Turning to Grace, Roland asked her, “Would you please get Withers?” and then he lit one of the tapers in the room, bringing it over to have a better look. Thorne stepped back, allowing Roland to hold the candle inside.
It was cold, and the candle’s flame flickered as a soft breeze disturbed the air in the passageway.
“Wherever this leads,” Roland said grimly as two sets of footfalls sounded behind him, “it finds its way to someplace outside.”
“It leads past the outer wall.” Withers sounded unhappy, and turning, Roland found the old butler standing there, jowls quivering with some emotion. “This was the secret tunnel built centuries ago to allow the Percy family to flee a siege. It has been boarded up for nearly fifty years—I ordered it done myself.”
Roland touched the rough wood framing the hole, which indeed bore a few gouges and splinters from nails, hammered in and removed. And then he stuck his head back inside, seeing the remnants of the old wooden planks, set aside. “Well, clearly, it is boarded up no longer.”
Thorne clenched his fists, turning to Roland. “If Willa lost her way inside the castle, it is only a matter of time before we find her. But if she went outside…”
She could freeze.
Almost as one, the men turned away from the dark hole in the wall. Thorne exited the room without a word. He didn’t need to speak. Roland knew he would be bundling up, then heading to the stable. It was exactly what he planned to do himself.
“Grace,” Roland told her gently. “Find someone to dress warmly and check the passage.
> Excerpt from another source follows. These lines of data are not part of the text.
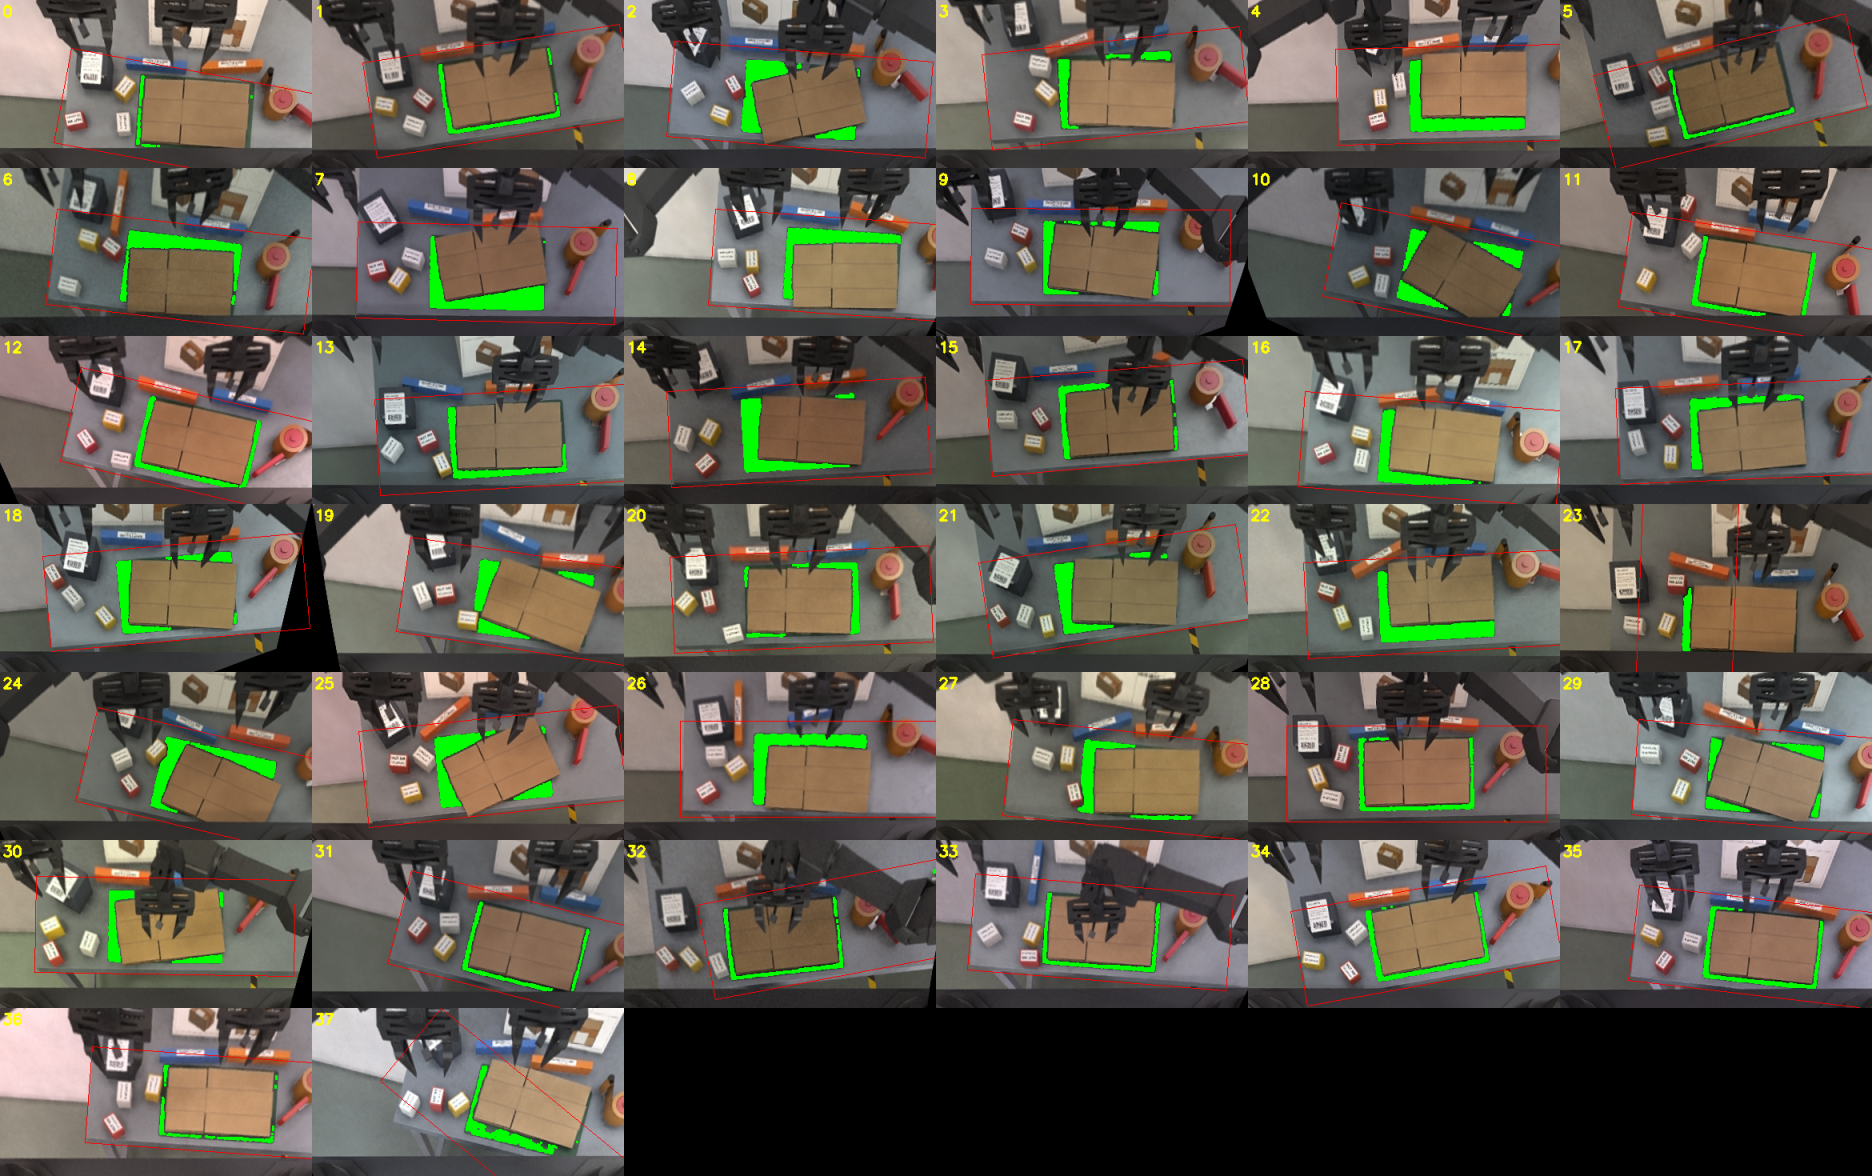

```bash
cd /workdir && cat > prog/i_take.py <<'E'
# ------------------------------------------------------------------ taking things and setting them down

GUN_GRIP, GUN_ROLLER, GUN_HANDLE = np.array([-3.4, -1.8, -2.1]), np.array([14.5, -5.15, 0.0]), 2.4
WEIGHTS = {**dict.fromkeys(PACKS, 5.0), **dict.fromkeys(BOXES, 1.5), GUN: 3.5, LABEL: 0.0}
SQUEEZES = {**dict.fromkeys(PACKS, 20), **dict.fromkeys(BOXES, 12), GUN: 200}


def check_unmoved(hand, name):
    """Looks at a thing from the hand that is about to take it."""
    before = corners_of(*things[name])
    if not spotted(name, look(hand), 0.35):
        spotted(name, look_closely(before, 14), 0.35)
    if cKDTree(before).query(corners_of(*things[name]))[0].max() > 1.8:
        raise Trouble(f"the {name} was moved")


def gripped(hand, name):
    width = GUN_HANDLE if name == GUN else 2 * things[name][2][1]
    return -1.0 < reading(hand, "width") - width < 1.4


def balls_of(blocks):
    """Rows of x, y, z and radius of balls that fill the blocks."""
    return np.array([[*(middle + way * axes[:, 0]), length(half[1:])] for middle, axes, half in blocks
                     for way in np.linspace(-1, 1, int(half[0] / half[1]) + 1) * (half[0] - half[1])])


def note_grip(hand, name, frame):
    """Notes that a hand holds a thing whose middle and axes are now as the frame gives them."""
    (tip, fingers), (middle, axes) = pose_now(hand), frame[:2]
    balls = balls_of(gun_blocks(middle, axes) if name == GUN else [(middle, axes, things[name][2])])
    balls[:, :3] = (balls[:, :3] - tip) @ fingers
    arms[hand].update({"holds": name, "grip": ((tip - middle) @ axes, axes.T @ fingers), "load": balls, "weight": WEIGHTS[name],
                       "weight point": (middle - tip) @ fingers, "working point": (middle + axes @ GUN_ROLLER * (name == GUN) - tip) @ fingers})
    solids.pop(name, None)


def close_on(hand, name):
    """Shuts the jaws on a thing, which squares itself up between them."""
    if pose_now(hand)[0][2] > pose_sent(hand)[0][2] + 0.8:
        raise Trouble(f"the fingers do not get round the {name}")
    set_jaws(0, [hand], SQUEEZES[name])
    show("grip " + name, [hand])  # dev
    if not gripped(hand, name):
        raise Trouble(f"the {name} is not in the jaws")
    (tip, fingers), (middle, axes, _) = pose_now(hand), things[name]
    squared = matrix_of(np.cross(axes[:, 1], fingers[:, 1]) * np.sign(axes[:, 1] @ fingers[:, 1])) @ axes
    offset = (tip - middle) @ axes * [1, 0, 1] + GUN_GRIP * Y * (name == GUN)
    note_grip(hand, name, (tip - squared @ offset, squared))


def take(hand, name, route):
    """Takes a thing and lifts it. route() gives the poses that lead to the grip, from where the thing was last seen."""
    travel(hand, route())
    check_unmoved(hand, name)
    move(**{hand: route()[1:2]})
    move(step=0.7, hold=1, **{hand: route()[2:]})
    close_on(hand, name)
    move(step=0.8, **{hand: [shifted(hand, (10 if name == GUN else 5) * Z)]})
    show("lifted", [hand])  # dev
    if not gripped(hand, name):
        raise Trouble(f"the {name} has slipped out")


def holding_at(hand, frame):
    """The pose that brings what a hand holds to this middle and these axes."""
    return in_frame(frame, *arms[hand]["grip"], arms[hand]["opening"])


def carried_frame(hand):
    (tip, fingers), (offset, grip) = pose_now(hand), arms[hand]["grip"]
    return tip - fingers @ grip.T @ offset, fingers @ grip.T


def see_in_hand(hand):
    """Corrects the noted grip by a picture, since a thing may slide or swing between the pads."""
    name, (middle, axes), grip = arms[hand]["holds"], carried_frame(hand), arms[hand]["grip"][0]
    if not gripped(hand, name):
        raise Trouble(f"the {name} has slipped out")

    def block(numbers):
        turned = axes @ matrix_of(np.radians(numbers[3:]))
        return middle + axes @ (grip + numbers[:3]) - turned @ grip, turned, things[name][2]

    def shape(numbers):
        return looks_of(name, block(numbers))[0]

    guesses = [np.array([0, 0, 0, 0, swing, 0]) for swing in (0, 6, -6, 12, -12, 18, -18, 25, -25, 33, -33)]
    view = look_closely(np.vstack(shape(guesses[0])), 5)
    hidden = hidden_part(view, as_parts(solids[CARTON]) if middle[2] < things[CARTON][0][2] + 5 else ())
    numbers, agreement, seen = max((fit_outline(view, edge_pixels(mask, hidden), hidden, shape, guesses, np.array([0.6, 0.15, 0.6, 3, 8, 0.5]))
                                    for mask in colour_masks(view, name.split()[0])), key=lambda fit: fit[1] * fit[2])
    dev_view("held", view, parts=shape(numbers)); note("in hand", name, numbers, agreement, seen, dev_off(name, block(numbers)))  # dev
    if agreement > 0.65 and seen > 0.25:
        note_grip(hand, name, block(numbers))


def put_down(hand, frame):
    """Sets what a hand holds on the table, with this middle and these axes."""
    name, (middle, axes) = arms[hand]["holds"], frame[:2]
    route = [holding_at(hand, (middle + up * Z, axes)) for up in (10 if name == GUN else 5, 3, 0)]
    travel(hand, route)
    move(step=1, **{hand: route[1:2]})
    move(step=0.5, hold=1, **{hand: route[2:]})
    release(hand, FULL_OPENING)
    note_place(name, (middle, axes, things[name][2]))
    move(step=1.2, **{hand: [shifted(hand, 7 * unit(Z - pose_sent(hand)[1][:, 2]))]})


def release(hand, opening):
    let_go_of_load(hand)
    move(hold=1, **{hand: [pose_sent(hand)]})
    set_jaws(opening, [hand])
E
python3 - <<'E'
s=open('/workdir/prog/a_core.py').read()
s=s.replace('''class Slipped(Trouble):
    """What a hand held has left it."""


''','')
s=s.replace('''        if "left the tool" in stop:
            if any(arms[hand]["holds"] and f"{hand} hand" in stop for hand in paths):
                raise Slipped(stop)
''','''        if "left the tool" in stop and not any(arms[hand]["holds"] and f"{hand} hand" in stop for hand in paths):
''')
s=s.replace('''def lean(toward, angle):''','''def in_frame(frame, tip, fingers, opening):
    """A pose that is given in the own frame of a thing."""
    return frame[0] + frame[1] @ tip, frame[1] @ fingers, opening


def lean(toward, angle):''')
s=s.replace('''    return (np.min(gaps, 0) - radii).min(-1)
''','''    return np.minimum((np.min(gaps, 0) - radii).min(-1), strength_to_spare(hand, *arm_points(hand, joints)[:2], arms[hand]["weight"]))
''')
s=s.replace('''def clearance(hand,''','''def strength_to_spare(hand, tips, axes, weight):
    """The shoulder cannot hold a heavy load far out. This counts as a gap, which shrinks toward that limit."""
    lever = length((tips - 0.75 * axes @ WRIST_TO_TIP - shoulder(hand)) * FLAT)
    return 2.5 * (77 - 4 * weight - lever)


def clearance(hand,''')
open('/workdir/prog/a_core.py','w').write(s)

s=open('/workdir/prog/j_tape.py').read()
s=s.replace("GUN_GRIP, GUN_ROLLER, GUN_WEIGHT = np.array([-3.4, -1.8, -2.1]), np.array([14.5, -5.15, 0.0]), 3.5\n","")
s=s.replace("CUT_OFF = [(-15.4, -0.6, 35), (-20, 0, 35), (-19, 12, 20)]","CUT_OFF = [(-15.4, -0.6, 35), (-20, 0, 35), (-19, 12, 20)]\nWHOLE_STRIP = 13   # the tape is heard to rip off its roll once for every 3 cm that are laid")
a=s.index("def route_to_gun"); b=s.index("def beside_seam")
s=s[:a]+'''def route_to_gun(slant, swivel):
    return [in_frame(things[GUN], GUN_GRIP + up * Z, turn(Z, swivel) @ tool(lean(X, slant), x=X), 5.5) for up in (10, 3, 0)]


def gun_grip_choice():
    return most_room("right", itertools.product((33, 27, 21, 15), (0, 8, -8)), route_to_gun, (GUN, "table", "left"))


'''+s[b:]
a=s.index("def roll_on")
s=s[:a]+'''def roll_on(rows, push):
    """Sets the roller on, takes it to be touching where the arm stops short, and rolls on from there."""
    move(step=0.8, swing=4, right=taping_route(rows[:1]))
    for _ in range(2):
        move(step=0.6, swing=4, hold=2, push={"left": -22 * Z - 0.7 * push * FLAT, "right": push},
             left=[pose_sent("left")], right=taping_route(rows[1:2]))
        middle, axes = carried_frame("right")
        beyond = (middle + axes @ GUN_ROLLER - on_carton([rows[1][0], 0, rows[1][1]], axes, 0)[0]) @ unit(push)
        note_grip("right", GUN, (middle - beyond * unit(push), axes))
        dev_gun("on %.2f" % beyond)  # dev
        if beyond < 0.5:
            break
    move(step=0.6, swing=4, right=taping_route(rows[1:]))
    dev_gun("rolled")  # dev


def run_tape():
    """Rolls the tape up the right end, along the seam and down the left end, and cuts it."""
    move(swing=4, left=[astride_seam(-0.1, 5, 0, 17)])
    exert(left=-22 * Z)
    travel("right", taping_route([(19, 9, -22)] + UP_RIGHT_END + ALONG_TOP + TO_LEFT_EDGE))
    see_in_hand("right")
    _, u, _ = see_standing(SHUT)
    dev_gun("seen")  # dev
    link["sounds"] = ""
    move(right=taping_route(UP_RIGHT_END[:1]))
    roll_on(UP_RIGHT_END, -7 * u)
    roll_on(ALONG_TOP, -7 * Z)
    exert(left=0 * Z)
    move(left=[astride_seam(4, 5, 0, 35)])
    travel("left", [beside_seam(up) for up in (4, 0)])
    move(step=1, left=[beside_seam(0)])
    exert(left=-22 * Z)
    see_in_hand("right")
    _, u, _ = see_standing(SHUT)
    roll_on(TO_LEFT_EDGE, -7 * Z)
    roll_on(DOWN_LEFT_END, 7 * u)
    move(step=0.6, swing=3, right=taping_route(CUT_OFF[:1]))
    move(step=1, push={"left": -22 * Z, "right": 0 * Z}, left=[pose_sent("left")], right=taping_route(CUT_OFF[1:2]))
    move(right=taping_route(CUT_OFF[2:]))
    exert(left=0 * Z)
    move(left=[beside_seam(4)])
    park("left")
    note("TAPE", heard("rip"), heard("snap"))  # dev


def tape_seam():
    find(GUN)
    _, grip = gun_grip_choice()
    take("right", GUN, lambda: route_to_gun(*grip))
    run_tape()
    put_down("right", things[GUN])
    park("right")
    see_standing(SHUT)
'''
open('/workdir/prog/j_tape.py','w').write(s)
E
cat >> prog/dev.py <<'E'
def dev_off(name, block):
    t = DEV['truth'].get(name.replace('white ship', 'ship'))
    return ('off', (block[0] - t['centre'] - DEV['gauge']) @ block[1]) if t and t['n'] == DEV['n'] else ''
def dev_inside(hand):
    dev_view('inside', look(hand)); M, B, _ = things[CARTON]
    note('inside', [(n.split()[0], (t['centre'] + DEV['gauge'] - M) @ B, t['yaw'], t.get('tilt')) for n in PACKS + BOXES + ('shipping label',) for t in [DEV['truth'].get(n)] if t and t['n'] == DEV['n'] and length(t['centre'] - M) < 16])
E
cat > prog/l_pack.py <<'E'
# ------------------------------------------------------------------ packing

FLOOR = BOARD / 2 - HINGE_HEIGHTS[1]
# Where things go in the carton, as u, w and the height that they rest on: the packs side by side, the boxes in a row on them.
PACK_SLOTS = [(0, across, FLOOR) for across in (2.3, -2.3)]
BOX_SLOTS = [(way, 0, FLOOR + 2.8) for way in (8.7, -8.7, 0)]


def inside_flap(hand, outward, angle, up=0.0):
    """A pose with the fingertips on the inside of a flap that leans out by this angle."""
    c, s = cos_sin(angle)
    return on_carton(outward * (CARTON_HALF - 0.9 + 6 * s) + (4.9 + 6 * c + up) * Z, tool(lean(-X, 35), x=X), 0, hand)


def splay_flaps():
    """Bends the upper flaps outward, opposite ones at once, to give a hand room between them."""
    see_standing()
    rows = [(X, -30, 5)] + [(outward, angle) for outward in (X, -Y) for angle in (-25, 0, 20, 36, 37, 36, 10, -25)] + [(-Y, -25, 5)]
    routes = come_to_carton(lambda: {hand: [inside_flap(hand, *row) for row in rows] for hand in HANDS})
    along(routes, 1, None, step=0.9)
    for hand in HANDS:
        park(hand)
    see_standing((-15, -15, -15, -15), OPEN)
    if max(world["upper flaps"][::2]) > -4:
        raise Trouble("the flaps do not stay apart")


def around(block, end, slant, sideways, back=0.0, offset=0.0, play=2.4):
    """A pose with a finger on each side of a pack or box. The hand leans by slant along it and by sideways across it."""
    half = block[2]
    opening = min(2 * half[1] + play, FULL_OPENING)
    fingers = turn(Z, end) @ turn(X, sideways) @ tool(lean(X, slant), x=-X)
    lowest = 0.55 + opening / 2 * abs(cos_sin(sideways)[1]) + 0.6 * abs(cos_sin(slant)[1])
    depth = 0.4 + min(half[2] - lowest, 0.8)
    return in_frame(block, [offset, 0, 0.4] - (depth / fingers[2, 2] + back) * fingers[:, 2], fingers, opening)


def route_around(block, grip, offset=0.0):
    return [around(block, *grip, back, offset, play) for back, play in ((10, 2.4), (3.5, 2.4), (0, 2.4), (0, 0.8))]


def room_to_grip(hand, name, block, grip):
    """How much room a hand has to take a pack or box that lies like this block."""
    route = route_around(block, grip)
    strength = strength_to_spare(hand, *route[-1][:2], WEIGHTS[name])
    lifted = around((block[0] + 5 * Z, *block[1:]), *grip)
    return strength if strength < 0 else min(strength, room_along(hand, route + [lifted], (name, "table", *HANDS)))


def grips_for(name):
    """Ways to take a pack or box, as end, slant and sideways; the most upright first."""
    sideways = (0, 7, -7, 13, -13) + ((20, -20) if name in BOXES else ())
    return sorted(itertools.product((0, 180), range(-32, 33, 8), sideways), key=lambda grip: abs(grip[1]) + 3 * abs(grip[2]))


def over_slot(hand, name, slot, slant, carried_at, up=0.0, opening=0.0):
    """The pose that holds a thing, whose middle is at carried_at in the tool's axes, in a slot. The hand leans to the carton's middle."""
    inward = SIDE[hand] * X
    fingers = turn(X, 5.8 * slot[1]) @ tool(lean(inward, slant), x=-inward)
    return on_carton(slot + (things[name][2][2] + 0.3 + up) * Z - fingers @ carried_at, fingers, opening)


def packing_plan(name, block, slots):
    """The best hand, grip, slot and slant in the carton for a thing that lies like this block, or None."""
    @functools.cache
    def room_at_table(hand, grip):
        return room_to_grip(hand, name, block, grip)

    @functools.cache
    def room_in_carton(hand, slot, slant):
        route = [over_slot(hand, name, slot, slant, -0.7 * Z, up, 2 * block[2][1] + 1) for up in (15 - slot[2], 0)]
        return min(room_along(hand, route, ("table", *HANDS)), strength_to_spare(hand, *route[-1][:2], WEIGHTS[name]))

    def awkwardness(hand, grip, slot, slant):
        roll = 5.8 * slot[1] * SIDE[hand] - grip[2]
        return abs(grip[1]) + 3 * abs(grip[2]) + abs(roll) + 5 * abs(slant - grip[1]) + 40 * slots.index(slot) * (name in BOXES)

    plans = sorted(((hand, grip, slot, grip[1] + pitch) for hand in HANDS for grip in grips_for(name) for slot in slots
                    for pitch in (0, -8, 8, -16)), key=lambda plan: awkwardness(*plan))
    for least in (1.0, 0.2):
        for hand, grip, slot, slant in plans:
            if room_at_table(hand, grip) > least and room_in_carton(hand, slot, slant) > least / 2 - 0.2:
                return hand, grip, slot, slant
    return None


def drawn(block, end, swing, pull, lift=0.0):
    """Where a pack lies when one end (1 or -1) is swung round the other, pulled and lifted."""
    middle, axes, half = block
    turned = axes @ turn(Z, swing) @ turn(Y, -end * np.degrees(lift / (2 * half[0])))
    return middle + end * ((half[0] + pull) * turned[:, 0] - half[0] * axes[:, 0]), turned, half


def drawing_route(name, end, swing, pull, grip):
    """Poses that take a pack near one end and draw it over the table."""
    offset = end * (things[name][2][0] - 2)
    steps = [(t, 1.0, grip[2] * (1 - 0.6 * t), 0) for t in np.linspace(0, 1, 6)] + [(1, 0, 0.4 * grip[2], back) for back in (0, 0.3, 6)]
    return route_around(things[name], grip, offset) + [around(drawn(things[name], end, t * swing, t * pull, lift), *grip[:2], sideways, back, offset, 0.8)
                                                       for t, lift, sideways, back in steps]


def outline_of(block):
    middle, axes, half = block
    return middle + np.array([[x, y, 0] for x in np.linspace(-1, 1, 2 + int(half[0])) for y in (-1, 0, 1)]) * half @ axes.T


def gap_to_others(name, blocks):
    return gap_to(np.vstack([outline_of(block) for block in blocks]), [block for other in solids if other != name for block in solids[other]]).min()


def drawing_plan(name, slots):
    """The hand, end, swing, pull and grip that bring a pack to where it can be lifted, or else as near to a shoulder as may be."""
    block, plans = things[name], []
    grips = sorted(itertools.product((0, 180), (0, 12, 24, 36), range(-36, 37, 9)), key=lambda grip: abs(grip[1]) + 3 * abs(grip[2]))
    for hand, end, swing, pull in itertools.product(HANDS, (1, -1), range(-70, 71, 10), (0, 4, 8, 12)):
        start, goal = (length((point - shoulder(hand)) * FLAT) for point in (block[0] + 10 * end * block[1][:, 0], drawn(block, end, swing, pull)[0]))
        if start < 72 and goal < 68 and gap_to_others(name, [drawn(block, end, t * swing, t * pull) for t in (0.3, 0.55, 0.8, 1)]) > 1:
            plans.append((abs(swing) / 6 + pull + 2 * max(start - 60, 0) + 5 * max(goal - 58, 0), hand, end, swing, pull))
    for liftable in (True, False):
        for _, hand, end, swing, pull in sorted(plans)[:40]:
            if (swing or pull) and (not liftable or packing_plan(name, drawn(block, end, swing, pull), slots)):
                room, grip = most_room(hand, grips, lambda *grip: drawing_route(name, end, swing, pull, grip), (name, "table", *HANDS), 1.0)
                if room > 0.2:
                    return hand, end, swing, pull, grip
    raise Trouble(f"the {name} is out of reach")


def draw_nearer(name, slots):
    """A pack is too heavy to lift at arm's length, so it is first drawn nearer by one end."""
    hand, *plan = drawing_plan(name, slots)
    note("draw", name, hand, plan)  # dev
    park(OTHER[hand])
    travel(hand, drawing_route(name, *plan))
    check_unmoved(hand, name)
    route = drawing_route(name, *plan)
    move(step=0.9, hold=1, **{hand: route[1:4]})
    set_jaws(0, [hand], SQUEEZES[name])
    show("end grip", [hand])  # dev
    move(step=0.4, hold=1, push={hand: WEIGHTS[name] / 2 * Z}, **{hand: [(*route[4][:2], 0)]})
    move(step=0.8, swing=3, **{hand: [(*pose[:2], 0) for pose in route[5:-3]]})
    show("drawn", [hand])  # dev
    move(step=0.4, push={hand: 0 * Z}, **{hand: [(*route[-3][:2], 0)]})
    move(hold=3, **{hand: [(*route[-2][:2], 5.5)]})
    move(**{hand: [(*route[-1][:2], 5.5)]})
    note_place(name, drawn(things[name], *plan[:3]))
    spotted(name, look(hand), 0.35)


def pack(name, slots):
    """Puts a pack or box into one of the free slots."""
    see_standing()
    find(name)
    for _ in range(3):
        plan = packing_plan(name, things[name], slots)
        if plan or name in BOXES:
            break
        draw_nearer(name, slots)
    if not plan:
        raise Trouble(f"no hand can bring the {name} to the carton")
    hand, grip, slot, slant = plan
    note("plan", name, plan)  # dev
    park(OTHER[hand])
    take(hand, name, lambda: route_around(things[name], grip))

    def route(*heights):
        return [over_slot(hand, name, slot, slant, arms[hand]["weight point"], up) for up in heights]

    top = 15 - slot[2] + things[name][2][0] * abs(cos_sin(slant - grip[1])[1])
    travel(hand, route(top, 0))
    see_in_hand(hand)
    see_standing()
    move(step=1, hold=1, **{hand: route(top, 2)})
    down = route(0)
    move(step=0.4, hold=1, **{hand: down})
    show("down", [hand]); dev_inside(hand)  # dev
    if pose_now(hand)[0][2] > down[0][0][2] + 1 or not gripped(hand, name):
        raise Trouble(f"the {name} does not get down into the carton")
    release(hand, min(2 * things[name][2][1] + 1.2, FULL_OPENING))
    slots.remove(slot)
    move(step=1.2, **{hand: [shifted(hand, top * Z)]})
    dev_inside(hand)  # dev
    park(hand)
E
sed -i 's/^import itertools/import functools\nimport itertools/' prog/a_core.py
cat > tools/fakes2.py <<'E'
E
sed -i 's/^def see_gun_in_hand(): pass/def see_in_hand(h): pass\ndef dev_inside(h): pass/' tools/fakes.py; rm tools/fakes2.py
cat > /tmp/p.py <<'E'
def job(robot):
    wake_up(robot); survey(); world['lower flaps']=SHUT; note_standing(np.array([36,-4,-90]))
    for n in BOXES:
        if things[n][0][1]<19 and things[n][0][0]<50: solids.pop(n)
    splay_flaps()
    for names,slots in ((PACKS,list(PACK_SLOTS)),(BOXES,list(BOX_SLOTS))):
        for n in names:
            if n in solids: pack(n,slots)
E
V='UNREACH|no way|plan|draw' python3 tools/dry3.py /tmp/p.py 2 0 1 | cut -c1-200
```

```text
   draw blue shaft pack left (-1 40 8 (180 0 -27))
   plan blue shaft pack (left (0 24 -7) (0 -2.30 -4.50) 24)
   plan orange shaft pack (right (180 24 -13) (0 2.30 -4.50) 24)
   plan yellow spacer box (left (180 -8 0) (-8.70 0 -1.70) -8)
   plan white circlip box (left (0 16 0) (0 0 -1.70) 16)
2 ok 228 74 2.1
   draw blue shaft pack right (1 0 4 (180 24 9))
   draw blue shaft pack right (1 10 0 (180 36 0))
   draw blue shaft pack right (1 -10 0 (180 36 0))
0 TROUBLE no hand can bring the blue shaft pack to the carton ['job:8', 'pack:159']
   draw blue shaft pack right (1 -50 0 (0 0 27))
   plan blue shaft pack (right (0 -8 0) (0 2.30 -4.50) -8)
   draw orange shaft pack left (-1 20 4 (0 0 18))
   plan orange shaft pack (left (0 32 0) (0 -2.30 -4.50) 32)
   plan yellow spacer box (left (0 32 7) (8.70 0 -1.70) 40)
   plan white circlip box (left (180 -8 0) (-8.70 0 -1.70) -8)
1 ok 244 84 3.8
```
Thorne and I will go out to check the place around the exit. I must assume that even if she had been underdressed, she could have returned before she got too cold in the passageway.”
Covering her mouth with one hand, Grace nodded. “Yes, of course.”
Thanks to Briggs’ planning, Roland managed to beat Thorne to the stable, though not by much. The horses were already saddled and waiting, ears pricking as they picked up Roland’s emotional state.
Anger would make Arion fractious. Letting himself feel the anger, however, was more productive than feeling the fear that lay just beneath it.
Thorne arrived before Roland could grow too impatient, and the men swung into their saddles, setting out at a fast trot into the biting cold. Withers had told them where the tunnel opened—near a yew tree and deliberately planted bracken that acted almost like a small labyrinth of living concealment. Behind it, the tunnel entrance had been turned upon itself. One would have to deliberately traverse a path around the nuisance plants and face the tunnel head-on to spot it.
But someone had. Roland could see, even as they approached, how the winter-withered bracken fronds lying on the ground had been crushed into the mud.
“Someone on horseback has been here, and recently,” Thorne said with a grimace. He hopped down from Horse, examining the area. “Hoof prints coming and going. A man’s boots.” Thorne poked his head into the tunnel from this end.
“Any sign of Willa?”
“Not in the dirt. But all that might mean is that he was carrying her. The hoofprints came in from the direction of the Lion Bridge. But they’re leaving to the east. If he was carrying a child, he would likely avoid the main crossing.”
Arion flattened his ears, and Roland forced himself to relax, thinking. “I would be ready to wager that we have discovered our ‘rat problem’ and that somehow Willa and our intruder crossed paths. Perhaps he was forced to take unexpected action as a result of it. He could have killed her in that case, but he did not.”
“Aye. We are missing a part of the equation. He has entered Alnwick Castle more than once, but stolen nothing that has been noticed? This person is no common thief, which begs the question… what has he been looking for? A child to ransom—or even snatch for another nefarious purpose—it does not tally well if he has been in and out of the castle more than once.”
“I do not know, but we need to go back. Our intruder knew this tunnel existed,” Roland said, gritting his teeth, “and I am entertaining a few unpleasant theories as to why Withers may have requested someone board up a tunnel nearly fifty years ago.”